The Defendant published an article in the Wall Street Journal Europe to the effect that the Saudi Arabian monetary authorities were monitoring, at the US government’s request, certain bank accounts in connection with the witting or unwitting funding of terrorism. The Abdul Latif Jameel Group was named as being on the list of such accounts. The main company in the Group and its President (Mohammed Jameel) sued for libel. The substantive defence was Reynolds qualified privilege. There was no plea of justification. At trial Eady J ruled that the plea of privilege failed. The Defendant appealed unsuccessfully to the Court of Appeal. The Defendant was granted permission to appeal by the House of Lords on two grounds: (1) the scope of the “responsible journalism” test in Reynolds defences, and (2) the application of the presumption of damage in defamation claims to corporate claimants.


(1) Was the article complained of protected by Reynolds privilege? (2) should a trading company which conducts no business in England and Wales be entitled to recover general damages for libel without pleading and proving that the publication complained of caused it special damage?

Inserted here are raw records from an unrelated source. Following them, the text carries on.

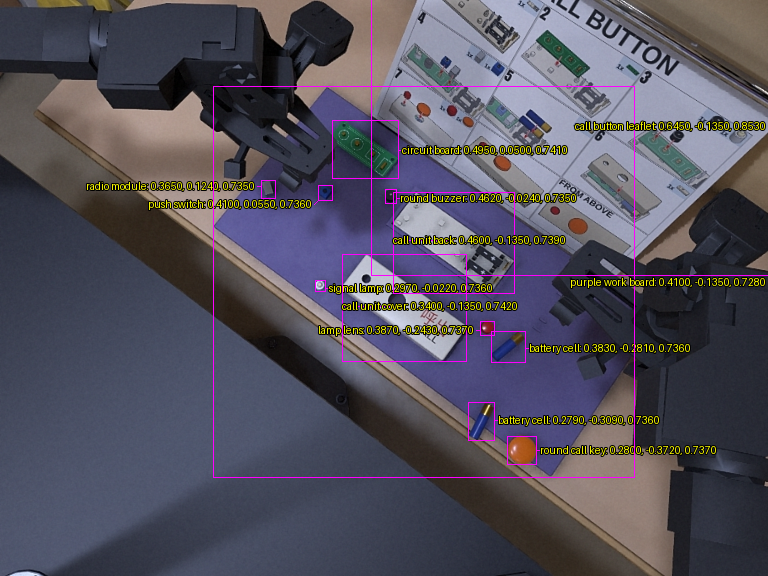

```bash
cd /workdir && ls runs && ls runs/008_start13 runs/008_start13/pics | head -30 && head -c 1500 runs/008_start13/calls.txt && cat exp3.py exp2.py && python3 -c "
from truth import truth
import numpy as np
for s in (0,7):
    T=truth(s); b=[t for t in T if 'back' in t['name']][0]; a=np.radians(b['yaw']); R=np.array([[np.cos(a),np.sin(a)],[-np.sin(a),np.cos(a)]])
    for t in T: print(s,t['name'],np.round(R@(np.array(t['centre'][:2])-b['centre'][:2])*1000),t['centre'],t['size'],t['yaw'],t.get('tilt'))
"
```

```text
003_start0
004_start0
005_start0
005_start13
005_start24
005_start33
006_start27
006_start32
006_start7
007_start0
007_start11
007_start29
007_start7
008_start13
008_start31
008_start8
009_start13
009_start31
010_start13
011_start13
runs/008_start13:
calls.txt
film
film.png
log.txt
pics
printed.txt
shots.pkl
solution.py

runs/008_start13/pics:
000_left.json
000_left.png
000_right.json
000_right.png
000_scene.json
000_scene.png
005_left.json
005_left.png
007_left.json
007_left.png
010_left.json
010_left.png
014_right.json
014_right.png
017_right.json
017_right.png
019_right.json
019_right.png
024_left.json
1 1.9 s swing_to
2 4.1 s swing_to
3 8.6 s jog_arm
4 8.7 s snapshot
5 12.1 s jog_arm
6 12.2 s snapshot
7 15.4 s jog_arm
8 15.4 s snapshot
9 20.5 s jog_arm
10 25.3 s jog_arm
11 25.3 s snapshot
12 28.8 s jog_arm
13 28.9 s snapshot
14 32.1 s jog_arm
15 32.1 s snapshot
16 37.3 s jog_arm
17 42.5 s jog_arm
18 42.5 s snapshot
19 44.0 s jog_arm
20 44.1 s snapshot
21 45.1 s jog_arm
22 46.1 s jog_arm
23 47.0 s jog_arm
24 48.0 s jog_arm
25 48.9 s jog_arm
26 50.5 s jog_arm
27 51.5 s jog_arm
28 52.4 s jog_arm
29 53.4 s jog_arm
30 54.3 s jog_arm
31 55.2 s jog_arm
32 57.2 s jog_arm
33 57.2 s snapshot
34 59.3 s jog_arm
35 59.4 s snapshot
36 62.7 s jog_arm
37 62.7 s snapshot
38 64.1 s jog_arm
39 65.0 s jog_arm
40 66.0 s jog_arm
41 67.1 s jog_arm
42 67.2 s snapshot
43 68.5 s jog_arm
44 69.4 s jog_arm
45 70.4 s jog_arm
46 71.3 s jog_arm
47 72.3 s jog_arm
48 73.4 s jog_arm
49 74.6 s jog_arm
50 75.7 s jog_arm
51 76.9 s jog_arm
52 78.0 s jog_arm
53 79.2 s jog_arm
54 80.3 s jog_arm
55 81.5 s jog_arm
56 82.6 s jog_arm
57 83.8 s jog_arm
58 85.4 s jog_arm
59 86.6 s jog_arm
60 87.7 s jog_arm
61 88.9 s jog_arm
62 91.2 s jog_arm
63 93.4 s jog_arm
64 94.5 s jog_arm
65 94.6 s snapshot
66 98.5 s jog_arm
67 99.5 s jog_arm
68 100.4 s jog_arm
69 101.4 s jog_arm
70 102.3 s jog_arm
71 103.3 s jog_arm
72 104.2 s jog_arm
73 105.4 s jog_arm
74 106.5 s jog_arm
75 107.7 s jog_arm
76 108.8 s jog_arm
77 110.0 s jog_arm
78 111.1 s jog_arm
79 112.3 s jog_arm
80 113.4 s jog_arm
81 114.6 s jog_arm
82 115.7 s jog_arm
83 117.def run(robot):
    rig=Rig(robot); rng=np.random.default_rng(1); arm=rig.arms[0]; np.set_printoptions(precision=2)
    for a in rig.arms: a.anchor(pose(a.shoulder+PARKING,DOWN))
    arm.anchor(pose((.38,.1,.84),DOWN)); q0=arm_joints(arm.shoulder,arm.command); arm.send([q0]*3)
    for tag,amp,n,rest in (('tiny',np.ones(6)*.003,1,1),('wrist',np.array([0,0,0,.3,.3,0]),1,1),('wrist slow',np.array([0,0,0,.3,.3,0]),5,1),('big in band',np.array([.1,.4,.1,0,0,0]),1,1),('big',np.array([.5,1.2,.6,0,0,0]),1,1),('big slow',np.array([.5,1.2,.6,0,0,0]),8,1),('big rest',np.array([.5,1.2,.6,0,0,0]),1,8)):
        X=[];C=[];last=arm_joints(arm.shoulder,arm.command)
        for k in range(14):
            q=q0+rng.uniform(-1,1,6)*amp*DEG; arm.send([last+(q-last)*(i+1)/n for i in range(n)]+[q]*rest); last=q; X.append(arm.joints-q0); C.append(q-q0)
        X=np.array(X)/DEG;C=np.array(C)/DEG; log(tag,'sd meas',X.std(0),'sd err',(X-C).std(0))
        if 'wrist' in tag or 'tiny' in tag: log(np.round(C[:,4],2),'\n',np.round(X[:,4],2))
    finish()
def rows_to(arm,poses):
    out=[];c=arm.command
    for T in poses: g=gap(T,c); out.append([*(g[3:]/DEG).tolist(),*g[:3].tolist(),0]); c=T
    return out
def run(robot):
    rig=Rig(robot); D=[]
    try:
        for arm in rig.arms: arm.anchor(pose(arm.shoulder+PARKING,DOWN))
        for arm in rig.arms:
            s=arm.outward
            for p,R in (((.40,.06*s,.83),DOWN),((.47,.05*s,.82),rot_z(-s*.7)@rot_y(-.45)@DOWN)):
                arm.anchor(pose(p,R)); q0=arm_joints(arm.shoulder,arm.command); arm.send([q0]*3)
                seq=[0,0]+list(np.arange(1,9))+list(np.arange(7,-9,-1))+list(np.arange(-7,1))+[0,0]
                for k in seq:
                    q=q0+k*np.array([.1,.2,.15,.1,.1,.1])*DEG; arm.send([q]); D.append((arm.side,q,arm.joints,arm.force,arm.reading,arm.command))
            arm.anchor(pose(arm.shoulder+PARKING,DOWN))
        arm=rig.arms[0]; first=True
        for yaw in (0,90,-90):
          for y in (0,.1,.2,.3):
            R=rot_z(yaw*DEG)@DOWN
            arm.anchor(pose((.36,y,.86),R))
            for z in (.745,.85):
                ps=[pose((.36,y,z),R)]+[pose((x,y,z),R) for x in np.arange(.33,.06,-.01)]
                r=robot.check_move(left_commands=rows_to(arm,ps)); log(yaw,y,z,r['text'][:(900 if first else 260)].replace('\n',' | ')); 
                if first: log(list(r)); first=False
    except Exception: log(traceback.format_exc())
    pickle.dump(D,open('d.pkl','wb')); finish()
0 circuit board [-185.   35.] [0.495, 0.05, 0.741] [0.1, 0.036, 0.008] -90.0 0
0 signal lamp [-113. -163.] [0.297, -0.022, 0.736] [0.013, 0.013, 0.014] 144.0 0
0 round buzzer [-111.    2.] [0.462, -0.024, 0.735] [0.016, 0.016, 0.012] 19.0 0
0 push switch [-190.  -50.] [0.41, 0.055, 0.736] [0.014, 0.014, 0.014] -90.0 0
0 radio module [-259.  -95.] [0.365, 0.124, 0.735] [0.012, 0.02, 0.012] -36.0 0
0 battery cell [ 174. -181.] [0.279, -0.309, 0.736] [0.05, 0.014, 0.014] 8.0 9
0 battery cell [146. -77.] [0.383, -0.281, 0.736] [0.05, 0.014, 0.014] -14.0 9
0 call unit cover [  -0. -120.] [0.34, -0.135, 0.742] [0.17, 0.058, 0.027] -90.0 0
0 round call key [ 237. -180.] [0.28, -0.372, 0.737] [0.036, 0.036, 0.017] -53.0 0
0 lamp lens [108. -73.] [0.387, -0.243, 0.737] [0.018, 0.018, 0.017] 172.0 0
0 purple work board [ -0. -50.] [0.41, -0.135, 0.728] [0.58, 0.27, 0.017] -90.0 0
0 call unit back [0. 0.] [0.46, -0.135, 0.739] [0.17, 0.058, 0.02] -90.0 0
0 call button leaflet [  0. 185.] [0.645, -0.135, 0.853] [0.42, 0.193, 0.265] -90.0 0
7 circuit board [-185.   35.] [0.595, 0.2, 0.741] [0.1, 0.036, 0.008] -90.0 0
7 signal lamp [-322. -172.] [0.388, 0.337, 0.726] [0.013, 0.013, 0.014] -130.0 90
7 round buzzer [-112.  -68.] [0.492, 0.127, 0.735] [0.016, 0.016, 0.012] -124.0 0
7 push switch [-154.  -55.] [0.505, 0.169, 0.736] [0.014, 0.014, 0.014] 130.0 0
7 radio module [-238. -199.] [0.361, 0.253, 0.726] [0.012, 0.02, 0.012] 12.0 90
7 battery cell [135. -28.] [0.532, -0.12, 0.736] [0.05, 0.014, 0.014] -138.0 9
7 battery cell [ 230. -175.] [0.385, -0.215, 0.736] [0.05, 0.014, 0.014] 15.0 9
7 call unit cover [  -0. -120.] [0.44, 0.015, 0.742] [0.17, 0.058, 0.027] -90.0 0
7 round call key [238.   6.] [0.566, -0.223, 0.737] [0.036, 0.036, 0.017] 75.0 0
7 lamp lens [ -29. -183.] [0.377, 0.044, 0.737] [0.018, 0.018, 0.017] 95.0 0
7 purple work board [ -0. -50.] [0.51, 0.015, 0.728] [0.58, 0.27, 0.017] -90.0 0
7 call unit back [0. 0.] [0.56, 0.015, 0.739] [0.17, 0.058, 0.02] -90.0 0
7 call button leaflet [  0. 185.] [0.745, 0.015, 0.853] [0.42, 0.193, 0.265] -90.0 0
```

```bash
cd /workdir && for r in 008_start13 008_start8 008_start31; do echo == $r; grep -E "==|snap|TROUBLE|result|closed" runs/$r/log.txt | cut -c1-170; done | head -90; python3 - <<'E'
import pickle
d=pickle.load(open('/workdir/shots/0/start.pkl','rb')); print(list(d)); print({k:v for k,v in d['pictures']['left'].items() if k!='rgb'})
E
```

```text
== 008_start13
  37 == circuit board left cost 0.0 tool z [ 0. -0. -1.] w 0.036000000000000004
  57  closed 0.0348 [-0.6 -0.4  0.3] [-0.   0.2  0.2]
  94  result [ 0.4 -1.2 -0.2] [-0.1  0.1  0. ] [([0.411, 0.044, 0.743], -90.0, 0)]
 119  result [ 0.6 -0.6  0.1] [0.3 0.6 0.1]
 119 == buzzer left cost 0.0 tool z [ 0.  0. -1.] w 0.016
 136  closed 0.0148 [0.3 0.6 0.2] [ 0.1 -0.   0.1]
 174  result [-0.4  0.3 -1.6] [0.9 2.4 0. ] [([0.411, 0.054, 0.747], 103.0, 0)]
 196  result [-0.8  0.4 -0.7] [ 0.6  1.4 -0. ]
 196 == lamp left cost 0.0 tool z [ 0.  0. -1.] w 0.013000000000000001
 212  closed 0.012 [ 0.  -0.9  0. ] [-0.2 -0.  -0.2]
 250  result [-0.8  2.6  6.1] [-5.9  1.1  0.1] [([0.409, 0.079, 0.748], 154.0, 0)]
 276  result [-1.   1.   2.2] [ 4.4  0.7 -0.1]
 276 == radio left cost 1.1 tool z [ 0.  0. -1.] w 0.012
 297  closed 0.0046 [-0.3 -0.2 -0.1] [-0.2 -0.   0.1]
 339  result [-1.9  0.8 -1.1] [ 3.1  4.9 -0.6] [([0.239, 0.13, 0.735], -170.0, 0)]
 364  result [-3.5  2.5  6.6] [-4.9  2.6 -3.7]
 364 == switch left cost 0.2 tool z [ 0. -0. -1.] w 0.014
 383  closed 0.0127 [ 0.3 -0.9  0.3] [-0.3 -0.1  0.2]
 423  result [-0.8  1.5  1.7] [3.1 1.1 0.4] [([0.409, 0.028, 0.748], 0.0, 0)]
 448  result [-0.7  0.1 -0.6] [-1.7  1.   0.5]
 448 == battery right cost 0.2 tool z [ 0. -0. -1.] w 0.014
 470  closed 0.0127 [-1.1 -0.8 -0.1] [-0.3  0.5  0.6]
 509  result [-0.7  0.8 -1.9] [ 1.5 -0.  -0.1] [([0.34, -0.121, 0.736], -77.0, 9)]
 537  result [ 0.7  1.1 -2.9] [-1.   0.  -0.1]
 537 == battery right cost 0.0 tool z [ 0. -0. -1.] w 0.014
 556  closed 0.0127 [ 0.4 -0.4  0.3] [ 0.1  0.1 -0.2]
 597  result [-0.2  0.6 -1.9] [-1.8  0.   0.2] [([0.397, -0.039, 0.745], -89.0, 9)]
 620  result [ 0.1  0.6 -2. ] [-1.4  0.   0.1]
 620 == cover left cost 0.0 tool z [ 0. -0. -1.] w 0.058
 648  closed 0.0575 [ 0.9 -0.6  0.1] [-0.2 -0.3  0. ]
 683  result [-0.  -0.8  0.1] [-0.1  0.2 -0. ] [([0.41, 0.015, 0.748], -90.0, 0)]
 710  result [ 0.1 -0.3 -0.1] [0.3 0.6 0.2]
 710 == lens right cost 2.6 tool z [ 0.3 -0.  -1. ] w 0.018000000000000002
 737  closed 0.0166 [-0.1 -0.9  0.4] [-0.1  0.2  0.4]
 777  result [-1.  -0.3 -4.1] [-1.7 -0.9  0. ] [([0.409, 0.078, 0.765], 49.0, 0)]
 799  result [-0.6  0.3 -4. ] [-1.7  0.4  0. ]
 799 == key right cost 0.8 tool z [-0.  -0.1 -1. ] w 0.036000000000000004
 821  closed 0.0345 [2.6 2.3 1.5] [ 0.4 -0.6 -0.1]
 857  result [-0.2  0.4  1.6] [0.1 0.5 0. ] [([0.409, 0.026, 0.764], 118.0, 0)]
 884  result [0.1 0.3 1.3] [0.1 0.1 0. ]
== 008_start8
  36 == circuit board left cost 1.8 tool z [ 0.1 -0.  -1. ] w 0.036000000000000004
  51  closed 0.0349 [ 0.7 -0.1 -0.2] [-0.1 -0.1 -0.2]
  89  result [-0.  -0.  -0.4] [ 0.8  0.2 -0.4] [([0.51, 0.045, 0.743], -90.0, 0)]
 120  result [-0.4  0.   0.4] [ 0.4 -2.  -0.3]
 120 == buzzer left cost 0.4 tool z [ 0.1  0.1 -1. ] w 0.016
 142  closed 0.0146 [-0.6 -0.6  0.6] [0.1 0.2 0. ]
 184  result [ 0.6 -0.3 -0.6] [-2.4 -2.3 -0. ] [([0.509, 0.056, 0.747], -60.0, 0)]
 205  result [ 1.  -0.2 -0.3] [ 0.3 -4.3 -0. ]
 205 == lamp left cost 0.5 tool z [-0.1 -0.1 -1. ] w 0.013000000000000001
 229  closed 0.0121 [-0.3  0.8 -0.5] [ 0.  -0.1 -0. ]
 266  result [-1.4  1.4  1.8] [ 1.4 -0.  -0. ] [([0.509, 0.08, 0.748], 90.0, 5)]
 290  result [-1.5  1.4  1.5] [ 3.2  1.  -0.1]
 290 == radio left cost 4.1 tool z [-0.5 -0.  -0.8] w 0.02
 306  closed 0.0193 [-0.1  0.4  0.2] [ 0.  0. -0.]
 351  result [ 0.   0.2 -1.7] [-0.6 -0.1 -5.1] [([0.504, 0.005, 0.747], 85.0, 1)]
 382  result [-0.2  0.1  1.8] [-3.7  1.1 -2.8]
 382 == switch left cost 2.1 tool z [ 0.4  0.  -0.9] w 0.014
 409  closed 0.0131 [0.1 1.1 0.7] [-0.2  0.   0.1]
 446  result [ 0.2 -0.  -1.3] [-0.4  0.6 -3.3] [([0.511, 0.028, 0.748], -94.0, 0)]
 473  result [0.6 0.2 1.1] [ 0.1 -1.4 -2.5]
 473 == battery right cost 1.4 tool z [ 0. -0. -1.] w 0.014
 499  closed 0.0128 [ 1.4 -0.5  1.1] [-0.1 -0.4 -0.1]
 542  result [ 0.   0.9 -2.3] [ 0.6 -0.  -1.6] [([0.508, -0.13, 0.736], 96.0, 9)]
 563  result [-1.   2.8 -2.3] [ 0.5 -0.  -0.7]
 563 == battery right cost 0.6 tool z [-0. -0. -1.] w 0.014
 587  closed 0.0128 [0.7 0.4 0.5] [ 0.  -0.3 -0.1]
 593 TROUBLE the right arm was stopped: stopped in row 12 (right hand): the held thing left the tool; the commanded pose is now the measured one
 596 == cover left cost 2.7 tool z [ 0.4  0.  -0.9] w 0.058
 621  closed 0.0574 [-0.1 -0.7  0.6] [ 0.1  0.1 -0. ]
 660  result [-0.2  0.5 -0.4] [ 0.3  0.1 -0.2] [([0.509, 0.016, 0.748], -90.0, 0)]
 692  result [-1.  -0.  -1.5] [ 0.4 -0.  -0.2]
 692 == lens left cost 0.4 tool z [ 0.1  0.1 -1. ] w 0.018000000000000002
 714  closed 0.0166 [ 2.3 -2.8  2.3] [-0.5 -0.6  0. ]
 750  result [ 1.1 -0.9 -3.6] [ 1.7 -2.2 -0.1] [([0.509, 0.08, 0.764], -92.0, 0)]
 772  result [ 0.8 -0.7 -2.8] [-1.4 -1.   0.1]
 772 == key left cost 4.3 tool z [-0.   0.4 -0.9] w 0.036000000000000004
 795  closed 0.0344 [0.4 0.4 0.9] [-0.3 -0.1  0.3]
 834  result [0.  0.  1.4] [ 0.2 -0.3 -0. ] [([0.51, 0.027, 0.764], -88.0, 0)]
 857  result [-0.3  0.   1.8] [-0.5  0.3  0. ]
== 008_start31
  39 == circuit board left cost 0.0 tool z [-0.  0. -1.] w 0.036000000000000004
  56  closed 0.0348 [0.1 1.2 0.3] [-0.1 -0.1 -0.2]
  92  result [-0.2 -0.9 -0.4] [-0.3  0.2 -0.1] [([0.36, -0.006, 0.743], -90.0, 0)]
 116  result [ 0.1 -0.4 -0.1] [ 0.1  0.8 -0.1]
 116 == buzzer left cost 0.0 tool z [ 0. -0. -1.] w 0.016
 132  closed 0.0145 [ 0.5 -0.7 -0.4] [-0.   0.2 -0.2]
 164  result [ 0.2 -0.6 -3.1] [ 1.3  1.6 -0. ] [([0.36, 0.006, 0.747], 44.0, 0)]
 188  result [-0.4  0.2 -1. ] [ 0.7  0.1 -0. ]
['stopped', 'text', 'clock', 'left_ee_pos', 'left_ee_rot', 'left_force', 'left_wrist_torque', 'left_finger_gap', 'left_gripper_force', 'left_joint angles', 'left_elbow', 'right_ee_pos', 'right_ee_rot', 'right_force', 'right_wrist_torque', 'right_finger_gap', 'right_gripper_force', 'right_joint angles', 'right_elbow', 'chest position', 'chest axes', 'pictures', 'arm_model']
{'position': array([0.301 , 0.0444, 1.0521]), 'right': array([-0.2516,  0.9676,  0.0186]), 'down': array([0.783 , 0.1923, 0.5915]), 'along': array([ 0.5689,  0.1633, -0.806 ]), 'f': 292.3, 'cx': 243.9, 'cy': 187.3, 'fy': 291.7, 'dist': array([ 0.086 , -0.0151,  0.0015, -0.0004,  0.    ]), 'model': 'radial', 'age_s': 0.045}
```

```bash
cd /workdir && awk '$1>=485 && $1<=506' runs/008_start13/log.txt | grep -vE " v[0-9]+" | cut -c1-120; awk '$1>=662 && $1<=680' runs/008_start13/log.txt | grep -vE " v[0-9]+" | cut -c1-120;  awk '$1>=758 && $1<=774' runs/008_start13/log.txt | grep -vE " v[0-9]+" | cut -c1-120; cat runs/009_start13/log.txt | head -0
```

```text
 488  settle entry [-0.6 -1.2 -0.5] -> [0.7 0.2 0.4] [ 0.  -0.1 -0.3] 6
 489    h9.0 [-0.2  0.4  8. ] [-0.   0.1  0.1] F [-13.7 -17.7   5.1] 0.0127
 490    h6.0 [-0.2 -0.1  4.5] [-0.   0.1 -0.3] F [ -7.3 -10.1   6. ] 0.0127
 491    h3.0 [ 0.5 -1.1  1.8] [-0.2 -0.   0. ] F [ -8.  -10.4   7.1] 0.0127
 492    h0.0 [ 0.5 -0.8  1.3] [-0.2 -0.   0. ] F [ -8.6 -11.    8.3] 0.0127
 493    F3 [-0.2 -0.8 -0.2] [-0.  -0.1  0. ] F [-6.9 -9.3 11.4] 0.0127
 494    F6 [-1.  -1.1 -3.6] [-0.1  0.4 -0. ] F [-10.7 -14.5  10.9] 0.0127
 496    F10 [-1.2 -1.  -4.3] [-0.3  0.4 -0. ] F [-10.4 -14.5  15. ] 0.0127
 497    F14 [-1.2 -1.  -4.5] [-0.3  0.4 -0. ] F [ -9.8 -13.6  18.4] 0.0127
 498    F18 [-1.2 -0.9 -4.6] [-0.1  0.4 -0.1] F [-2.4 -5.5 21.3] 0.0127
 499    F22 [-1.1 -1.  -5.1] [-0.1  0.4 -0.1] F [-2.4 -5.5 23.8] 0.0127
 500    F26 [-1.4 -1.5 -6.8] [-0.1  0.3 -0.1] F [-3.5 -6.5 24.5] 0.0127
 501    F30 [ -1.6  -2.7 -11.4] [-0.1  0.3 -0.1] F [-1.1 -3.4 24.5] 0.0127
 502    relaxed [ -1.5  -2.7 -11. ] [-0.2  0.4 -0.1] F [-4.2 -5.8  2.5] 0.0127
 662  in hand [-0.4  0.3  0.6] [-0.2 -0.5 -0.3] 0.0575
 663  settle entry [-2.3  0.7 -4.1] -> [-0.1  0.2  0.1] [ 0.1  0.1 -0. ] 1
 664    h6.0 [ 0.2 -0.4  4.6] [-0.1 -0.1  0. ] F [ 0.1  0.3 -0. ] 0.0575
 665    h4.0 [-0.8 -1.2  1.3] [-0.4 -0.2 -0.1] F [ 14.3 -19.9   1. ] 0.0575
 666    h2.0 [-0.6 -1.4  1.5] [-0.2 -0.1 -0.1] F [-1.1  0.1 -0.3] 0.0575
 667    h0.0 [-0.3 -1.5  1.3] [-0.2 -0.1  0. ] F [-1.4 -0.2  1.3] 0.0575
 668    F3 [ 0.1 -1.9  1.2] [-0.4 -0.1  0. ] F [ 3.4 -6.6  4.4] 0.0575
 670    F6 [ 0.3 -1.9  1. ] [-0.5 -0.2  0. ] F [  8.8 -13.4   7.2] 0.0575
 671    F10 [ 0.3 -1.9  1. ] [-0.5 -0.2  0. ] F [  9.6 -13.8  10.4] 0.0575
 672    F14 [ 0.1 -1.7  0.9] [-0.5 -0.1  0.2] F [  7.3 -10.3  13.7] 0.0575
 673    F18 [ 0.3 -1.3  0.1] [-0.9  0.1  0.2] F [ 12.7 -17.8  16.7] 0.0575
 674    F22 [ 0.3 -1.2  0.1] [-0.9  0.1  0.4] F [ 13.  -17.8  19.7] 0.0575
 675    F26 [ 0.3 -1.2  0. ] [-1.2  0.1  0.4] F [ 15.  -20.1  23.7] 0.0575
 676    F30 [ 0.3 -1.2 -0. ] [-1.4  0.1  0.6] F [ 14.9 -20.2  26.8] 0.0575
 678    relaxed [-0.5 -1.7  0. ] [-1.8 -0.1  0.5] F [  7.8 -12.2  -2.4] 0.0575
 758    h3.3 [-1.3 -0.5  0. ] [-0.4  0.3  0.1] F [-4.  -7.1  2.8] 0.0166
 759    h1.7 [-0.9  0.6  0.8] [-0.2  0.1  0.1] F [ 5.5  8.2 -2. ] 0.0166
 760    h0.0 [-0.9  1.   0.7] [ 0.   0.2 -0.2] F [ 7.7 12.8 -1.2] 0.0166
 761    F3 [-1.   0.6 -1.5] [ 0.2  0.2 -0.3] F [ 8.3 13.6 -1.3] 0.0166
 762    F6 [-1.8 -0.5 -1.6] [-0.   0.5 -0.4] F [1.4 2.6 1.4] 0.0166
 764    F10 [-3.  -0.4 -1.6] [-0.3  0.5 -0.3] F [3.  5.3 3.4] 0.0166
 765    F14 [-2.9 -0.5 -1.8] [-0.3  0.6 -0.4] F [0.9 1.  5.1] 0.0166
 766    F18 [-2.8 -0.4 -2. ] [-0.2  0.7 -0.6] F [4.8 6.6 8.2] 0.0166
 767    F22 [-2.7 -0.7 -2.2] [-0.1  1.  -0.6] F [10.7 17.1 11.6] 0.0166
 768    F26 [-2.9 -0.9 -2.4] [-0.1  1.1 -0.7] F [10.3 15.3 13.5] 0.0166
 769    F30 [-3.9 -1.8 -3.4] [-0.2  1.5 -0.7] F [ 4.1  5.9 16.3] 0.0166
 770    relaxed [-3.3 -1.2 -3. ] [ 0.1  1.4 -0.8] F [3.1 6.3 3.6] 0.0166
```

(1) The privilege was upheld. The entire article had to be considered when determining whether the defamatory words were protected by privilege. It is not necessary to find a separate public interest justification for each item of information within the publication, but rather for the “thrust” of the article as a whole. Allowance must be made for editorial judgment. Whilst the majority preferred to continue to analyse Reynolds using the classic duty/interest model (albeit with a greater flexibility), the minority (Lord Hoffman and Baroness Hale) rejected this analysis as unhelpful and likely to lead to a “narrow and rigid approach which defeats its object”. All but Lord Bingham were content to find that the publication was privileged without a retrial. (2) The majority (Lords Bingham, Scott and Hope) held that a corporation may sue for libel without proving special damage.


This decision represents a notable victory for the newspaper and a powerful reaffirmation of the “liberalising intention” of Reynolds. With varying degrees of emphasis – the strongest being Lord Hoffmann who rejected it entirely – each of their Lordships disapproved the strict application of the classic duty/interest test to Reynolds cases in favour of a “practical and flexible” approach. The decision is also important for its recognition that allowance has to be made for editorial judgment and also that it is the publication as a whole that has to be assessed when considering the public interest rather than the publication of the particular defamatory allegations about which the Claimant complains.